Saturday, February 27, 2010

Reappropriating Parable: recovery to interrogate the ideology of slavery and absolute submission in the parables

Ancient Roman slavery ideology that required absolute submission and unyielding loyalty from slaves and freedpersons is reflected in the New Testament.  These reflections of the social reality of slavery and slave ideology are not limited to Pauline texts.  But the Pauline and deuteropauline texts that mandate the submission of slaves and women certainly have evoked creative responses from African Americans, forcing us either to reinterpret oppressive texts or to find refuge, affirmation, and hope in other, more liberating texts.
      Confronted with the potential obstacle of [slave and woman] oppressive Pauline texts, African American women appropriated other texts to support God's call on their lives....
      Certainly, many Pauline texts are ostensibly antithetical to the claims of Gal. 3:28 and have been used to oppress women and others.  But the Pauline texts are not the only texts that reinscribe and fail to challenge prevailing ancient slavery stereotypes and ideologies.  For example, several parables in the Synoptic Gospels reinscribe ancient slave ideology.  The parables about slave-master relationships promote proper servile behavior and condone severe punishment of noncompliant slaves.
      Why is there not as much indignation [of African Americans] expressed toward slave language in the Gospels as in the Pauline texts?  Jennifer Glancy makes a helpful point:  "Slavery in the parables typically functions metaphorically, representing the Christian's relationship to God.  Perhaps because of this theological displacement, New Testament scholars have been slow to interrogate the ideology of slavery in the parables." ....

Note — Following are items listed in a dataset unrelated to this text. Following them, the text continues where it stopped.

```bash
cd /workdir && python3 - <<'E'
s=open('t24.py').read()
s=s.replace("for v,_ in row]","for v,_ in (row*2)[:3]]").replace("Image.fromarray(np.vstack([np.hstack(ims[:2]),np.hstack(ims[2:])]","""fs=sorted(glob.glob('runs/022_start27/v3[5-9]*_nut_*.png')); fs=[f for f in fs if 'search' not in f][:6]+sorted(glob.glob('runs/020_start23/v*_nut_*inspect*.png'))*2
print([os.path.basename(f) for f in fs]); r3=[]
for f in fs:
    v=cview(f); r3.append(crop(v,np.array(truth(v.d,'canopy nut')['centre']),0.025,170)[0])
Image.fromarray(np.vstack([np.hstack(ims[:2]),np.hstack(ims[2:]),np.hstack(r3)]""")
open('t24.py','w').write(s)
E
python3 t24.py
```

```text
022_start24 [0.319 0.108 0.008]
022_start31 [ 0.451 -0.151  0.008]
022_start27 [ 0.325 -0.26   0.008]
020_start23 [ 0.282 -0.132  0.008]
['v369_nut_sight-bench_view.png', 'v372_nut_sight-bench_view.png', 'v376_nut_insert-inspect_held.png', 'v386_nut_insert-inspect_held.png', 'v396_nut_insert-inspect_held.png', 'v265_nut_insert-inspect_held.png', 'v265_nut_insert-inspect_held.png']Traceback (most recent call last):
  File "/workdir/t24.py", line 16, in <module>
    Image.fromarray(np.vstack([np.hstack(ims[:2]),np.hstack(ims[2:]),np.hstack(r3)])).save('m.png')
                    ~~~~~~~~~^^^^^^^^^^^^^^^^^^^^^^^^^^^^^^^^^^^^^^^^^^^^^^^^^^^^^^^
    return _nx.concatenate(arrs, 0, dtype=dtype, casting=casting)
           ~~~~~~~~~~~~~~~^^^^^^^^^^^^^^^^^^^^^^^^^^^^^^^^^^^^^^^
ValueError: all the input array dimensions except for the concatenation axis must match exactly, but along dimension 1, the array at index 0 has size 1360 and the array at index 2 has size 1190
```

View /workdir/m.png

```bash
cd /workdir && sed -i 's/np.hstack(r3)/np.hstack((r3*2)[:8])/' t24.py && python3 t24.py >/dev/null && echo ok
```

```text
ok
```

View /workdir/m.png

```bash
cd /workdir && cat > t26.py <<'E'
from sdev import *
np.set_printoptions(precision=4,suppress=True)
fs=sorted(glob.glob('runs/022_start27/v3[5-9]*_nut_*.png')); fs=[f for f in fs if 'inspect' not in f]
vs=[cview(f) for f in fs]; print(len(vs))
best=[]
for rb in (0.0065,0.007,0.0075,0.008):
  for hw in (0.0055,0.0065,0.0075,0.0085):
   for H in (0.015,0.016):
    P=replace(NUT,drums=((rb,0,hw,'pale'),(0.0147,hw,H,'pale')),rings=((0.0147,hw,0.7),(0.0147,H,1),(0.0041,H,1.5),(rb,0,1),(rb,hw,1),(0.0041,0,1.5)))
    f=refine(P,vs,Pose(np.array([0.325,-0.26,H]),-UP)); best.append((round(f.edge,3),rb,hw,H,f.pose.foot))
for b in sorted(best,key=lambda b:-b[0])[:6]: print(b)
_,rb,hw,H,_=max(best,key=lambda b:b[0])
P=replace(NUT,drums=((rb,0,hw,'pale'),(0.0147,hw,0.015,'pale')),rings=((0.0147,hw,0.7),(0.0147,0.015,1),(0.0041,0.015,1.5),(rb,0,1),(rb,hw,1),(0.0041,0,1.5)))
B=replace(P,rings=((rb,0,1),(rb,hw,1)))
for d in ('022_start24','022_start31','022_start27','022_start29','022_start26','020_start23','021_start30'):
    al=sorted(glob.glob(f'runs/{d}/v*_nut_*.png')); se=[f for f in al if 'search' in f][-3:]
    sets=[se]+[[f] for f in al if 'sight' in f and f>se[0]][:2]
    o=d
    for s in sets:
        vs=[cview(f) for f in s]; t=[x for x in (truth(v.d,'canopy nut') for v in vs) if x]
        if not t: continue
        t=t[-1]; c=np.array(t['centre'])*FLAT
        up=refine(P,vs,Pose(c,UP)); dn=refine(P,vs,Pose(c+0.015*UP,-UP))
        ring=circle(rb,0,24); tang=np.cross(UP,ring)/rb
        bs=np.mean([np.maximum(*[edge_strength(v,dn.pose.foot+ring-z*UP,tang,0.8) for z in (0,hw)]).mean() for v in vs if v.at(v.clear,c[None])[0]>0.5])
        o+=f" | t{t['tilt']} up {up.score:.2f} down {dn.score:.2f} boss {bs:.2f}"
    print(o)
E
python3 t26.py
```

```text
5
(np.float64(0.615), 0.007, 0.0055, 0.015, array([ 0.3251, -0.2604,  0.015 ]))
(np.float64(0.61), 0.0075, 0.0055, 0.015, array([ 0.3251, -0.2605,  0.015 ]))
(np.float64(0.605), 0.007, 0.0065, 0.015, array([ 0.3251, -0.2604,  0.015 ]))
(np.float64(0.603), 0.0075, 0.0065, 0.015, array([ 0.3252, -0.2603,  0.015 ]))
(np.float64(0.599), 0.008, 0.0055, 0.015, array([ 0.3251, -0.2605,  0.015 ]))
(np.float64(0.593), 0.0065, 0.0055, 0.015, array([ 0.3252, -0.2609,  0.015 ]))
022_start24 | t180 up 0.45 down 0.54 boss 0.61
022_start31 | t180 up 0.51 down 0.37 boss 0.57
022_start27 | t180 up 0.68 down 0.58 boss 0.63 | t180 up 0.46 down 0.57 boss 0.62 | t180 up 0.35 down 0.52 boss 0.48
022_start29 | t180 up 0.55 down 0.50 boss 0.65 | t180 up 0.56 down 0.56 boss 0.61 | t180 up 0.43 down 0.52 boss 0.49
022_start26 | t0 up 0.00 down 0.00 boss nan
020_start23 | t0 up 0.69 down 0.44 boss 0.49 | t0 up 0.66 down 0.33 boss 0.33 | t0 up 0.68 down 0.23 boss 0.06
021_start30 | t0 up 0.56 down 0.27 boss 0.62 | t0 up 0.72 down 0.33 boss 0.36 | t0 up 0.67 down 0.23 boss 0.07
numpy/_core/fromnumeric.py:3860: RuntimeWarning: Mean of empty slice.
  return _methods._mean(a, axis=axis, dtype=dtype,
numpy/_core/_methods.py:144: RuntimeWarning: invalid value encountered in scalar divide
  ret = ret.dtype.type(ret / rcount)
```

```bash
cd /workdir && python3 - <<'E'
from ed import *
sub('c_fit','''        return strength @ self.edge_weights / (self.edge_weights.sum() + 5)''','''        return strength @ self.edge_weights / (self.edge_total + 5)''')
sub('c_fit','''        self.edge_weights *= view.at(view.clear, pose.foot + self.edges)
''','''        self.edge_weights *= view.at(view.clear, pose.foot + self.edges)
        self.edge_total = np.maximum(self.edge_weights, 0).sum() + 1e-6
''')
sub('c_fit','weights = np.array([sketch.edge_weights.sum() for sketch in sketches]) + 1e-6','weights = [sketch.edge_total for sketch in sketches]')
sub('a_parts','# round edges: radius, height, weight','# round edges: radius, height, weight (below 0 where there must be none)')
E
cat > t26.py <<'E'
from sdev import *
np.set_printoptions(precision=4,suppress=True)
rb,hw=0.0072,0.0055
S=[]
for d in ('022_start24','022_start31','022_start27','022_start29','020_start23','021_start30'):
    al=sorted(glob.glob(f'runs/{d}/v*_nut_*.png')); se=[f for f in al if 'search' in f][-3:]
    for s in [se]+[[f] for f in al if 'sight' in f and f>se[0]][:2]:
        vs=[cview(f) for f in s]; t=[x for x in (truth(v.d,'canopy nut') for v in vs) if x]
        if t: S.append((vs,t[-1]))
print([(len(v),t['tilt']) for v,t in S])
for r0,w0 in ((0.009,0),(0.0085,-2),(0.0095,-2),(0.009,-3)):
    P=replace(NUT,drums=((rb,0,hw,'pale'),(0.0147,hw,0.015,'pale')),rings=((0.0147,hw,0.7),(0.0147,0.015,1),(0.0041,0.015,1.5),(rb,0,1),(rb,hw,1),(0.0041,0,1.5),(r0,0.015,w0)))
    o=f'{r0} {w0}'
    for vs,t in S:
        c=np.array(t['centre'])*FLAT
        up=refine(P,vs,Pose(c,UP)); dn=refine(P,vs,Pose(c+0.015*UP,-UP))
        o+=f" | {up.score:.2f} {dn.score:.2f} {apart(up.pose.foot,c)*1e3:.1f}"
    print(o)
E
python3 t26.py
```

      Slavery in first-century Roman society was no less cruel and inhumane than in any other slave society....  In general the oppressive ideals of ancient Roman slavery are reinscribed upon some biblical texts....  African Americans have reinterpreted, trumped, and rejected such oppressive texts and the oppressive hermeneutical maneuvers that have relied on such texts.  But African Americans must [also] treat with suspicion other biblical texts, such as parable narratives that also reinscribe ancient slave/ master [and male/ female and any oppressive one human / another, subjugating] ideology.  Therefore, African Americans ... should acknowledge the merit in Audre Lorde's admonition that "the master's tools will never dismantle the master's house."  But this affirmation should not presuppose that every tool the master uses belongs solely to or was conceived of or created by the master.  When white slave-masters claimed sole authority over the Bible and its interpretation, our ancestors creatively seized and reappropriated some of the very tools the master used against them.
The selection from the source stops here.